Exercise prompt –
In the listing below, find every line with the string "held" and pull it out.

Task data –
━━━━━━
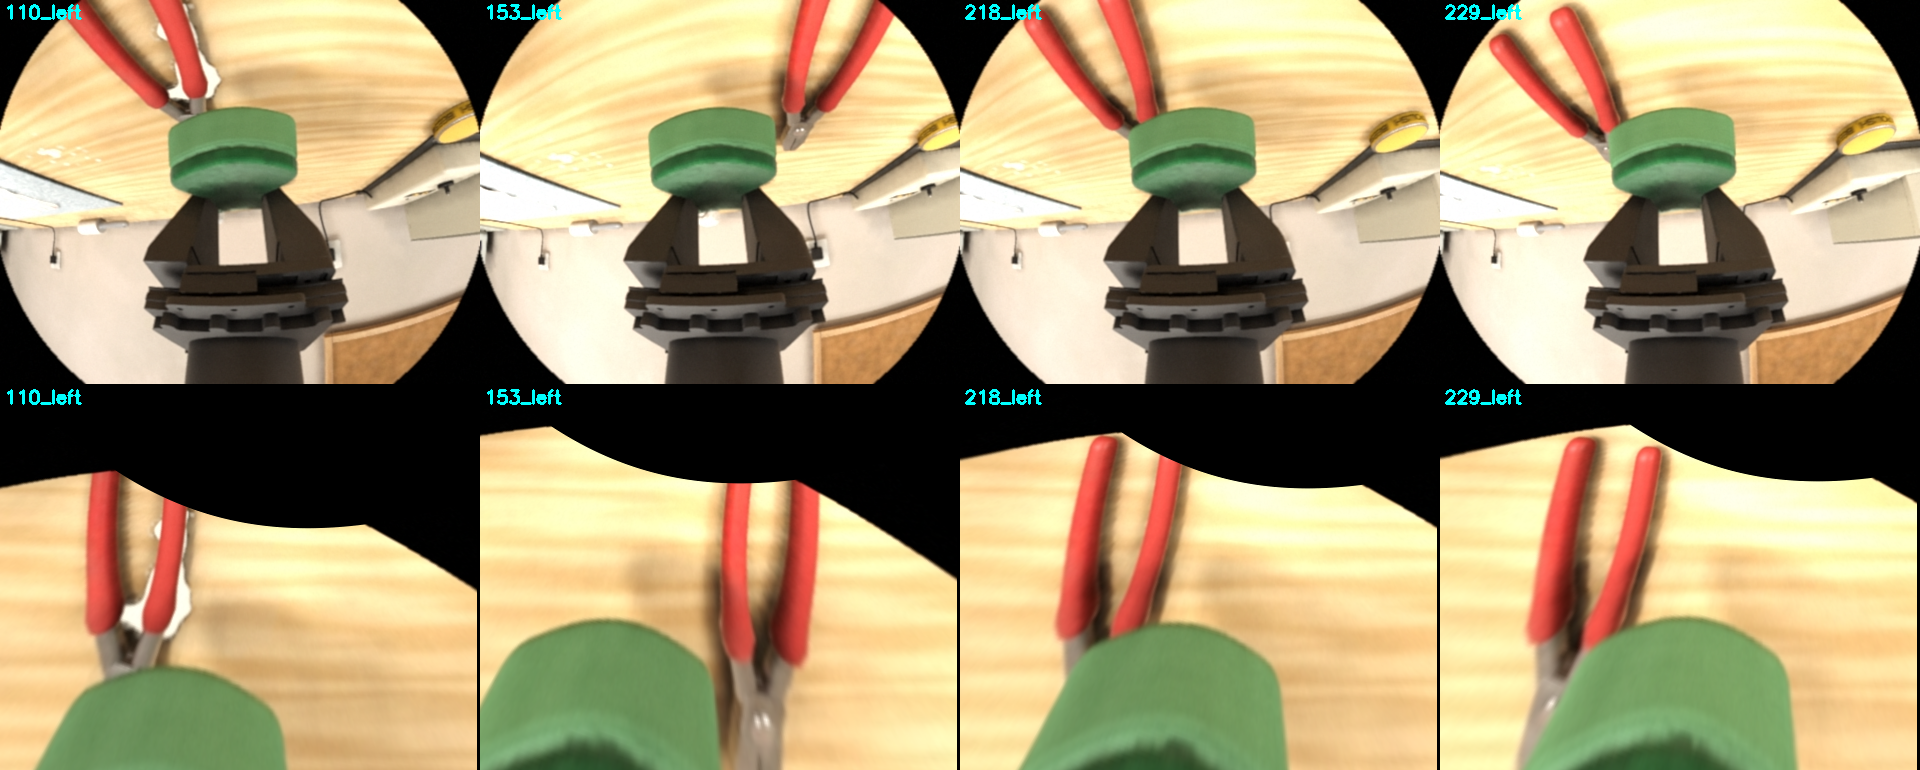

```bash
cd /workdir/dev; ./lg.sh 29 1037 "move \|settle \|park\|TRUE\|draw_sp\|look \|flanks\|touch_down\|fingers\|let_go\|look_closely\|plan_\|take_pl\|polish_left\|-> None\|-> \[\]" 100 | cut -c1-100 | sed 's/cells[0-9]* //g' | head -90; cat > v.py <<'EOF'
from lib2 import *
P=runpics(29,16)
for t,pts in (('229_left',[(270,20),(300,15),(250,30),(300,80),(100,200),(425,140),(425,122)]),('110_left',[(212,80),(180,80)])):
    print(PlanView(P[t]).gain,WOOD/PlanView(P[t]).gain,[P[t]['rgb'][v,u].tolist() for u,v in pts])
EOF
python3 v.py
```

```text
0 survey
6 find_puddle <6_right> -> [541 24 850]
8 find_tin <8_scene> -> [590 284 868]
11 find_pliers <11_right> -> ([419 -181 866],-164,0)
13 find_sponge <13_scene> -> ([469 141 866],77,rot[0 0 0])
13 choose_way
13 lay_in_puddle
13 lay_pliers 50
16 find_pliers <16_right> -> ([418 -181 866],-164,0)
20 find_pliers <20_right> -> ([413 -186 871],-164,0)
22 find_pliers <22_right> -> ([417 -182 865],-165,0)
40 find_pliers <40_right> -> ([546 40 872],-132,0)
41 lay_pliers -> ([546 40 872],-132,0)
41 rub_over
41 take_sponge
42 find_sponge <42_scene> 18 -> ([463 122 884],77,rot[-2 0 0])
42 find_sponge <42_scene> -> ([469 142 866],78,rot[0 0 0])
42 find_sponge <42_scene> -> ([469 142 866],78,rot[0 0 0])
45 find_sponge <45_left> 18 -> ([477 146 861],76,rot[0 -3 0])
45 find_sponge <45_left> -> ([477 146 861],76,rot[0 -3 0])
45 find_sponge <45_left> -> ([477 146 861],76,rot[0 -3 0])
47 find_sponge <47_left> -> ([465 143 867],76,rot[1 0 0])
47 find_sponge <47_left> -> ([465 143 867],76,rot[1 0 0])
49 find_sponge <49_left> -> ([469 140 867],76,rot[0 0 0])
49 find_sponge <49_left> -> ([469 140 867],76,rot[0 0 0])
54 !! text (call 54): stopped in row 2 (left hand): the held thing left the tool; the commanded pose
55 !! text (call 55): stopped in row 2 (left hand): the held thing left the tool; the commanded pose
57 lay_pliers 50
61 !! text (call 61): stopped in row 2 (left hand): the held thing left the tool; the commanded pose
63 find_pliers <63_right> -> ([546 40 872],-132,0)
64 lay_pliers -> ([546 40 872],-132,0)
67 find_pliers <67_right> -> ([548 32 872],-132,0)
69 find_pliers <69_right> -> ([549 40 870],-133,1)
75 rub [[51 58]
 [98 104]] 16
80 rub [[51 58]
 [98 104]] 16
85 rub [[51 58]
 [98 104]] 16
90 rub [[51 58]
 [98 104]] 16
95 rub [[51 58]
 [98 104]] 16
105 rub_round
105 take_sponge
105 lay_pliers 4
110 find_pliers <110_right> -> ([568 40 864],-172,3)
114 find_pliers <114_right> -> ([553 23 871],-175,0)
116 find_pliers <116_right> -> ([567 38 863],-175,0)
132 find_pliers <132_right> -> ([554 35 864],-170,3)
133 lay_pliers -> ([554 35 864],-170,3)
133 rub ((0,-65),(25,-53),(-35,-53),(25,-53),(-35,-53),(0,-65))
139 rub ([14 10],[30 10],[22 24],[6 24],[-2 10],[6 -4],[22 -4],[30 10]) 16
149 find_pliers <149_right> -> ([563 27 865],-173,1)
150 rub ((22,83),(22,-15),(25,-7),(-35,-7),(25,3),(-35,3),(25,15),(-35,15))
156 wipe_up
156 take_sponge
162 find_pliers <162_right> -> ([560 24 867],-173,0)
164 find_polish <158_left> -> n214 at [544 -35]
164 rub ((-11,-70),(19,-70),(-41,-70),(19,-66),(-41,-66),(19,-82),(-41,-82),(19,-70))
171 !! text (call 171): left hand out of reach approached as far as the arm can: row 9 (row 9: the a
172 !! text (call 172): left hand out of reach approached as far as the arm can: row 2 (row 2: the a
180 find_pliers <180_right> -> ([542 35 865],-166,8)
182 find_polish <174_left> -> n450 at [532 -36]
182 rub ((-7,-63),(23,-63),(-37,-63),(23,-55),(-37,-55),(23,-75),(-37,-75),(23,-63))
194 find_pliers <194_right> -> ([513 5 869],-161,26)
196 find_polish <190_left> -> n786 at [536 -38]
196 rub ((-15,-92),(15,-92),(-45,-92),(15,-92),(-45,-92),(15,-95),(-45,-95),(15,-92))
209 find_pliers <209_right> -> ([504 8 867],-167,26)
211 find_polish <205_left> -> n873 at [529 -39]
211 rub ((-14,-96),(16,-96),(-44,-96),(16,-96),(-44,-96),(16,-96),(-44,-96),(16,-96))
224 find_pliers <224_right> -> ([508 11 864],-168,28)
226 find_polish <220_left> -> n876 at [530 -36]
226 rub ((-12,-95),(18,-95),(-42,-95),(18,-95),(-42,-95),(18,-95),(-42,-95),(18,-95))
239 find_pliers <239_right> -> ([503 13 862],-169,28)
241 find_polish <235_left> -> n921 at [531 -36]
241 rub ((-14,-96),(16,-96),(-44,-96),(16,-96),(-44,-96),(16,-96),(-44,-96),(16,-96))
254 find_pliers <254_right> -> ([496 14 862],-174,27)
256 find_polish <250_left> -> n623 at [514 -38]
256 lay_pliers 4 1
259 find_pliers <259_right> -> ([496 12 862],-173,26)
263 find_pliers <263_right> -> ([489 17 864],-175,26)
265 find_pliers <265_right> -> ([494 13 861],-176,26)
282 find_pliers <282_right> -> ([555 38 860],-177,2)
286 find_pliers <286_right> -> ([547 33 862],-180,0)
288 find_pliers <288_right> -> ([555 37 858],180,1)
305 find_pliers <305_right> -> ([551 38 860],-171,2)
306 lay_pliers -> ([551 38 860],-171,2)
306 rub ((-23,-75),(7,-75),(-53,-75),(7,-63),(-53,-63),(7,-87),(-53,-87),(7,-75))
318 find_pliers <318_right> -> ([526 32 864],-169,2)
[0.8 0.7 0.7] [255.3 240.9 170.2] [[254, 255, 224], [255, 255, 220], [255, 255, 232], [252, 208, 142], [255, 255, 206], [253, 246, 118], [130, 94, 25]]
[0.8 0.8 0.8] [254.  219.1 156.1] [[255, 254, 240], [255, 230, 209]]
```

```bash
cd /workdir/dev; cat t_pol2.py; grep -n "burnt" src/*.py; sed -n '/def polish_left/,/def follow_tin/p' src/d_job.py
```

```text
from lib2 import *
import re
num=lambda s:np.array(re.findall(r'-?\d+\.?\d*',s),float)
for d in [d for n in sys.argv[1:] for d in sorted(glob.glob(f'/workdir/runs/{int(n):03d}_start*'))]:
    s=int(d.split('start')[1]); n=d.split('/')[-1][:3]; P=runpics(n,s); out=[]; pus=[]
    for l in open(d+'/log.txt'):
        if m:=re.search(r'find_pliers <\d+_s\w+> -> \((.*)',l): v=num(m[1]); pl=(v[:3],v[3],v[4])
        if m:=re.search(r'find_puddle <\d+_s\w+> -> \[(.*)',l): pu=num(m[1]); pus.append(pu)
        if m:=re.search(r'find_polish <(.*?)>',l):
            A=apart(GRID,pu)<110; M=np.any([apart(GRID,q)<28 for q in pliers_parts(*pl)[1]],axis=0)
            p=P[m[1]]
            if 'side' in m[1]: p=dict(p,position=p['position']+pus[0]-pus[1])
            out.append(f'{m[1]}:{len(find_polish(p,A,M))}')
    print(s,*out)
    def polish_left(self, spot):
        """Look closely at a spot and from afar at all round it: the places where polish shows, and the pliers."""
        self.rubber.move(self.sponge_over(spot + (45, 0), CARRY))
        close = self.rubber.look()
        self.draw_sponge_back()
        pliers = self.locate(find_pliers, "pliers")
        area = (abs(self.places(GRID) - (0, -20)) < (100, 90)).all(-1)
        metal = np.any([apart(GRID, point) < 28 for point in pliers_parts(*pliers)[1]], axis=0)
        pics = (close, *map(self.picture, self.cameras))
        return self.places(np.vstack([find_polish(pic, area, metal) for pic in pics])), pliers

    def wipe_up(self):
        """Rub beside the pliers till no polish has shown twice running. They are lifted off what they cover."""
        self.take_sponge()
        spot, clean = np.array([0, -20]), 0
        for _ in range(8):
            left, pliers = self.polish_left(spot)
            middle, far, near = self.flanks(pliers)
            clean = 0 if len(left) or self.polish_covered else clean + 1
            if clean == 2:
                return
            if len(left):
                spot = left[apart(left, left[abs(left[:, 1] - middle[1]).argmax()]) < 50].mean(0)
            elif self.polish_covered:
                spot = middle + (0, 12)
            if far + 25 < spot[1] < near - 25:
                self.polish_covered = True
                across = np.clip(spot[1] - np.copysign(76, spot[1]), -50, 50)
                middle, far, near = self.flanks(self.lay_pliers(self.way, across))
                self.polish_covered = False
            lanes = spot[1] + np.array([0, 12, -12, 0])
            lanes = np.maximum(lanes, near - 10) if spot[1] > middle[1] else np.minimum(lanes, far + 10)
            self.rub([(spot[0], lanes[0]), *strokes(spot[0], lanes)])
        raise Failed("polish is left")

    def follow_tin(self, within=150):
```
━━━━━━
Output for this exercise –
54 !! text (call 54): stopped in row 2 (left hand): the held thing left the tool; the commanded pose
55 !! text (call 55): stopped in row 2 (left hand): the held thing left the tool; the commanded pose
61 !! text (call 61): stopped in row 2 (left hand): the held thing left the tool; the commanded pose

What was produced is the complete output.